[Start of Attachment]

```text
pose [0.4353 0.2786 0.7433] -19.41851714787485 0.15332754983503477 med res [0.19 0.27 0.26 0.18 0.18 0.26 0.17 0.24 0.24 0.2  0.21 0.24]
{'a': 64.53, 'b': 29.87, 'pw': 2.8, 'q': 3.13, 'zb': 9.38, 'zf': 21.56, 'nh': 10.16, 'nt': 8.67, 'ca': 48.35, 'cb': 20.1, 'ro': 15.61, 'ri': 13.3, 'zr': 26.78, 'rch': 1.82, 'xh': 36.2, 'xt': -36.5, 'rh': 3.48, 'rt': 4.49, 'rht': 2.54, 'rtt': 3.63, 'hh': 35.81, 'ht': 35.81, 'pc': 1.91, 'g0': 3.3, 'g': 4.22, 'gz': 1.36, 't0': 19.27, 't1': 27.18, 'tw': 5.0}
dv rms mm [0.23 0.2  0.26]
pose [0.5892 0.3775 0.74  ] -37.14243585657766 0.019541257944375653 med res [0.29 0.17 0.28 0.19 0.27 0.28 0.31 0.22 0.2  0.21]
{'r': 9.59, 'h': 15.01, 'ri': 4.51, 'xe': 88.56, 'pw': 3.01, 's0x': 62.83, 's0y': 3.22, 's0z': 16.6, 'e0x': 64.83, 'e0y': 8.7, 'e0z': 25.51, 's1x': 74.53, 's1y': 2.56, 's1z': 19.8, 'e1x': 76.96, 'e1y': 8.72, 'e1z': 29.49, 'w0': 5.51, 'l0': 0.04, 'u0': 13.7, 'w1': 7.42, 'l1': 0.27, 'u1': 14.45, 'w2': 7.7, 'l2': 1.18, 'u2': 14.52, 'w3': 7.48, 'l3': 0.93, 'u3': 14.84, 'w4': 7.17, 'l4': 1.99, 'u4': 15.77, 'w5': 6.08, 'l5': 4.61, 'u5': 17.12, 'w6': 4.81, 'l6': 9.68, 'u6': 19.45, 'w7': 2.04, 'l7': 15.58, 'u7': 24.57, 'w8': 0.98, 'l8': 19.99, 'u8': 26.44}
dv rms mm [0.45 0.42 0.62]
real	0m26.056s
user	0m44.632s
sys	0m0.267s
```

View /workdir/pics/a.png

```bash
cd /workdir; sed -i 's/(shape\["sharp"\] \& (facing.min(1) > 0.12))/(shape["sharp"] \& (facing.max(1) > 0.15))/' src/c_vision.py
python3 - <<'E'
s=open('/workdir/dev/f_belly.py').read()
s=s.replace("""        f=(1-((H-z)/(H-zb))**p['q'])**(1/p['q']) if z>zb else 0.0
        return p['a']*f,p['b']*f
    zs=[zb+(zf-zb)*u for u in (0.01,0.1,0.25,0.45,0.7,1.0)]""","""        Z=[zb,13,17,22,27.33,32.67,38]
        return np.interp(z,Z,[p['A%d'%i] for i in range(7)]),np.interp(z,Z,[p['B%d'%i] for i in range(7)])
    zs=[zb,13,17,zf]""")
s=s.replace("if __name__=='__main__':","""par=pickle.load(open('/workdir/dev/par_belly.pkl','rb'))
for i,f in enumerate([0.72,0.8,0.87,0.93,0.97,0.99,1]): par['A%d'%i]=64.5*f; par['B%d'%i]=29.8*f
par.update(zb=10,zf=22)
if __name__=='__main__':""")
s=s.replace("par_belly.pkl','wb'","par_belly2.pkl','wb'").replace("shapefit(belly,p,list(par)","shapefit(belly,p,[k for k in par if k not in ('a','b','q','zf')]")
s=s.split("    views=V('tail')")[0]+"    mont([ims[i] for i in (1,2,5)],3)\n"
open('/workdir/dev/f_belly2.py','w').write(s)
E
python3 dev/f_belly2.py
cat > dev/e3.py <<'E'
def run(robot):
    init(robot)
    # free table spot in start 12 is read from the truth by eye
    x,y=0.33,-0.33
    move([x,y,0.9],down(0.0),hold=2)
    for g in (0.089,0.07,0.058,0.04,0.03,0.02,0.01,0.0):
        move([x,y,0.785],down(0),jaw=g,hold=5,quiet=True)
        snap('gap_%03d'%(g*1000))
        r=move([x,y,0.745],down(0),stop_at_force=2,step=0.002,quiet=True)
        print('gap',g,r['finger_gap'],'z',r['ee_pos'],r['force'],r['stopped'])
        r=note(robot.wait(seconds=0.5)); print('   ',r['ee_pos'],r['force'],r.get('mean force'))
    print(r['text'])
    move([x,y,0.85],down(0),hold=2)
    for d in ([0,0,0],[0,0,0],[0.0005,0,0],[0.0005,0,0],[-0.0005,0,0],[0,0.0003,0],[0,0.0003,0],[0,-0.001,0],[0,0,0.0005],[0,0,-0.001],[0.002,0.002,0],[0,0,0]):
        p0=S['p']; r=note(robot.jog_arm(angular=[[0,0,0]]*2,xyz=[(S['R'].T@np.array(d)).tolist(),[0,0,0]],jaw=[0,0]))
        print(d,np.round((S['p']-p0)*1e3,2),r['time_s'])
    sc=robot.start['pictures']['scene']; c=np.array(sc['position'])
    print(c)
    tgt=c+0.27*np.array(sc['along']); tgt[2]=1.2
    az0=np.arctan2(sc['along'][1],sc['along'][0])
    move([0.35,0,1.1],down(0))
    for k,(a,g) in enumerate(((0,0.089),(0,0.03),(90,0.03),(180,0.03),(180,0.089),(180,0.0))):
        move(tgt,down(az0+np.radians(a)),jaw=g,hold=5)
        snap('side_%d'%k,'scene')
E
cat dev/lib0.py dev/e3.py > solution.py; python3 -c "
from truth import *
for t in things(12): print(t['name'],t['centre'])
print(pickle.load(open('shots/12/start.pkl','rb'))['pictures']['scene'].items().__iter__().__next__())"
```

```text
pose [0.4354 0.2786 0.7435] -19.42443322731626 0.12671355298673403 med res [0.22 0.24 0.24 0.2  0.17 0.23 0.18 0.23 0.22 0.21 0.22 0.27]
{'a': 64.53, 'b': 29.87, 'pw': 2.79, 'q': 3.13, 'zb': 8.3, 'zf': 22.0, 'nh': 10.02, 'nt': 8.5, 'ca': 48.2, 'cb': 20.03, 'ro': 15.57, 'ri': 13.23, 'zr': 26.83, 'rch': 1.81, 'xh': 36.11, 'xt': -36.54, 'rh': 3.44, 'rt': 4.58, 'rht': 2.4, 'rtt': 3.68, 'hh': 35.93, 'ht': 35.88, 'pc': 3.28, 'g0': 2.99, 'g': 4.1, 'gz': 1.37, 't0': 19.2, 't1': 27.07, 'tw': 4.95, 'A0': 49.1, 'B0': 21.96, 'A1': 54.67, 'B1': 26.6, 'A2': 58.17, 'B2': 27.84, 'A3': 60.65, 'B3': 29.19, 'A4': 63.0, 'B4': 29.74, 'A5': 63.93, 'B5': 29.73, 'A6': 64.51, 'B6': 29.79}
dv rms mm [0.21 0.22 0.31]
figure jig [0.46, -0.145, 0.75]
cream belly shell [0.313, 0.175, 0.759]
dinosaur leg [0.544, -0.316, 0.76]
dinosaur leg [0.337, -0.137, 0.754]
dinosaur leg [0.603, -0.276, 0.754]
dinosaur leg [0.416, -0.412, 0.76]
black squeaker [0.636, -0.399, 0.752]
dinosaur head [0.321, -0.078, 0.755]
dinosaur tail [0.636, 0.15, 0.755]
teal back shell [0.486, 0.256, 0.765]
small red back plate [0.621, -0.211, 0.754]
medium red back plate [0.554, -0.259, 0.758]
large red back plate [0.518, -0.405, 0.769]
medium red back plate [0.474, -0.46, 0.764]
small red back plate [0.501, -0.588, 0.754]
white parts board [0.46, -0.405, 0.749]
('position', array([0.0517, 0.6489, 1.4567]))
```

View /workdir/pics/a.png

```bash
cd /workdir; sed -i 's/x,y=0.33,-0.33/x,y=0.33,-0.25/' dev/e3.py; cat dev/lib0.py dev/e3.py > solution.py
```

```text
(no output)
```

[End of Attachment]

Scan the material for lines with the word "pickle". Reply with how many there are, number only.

2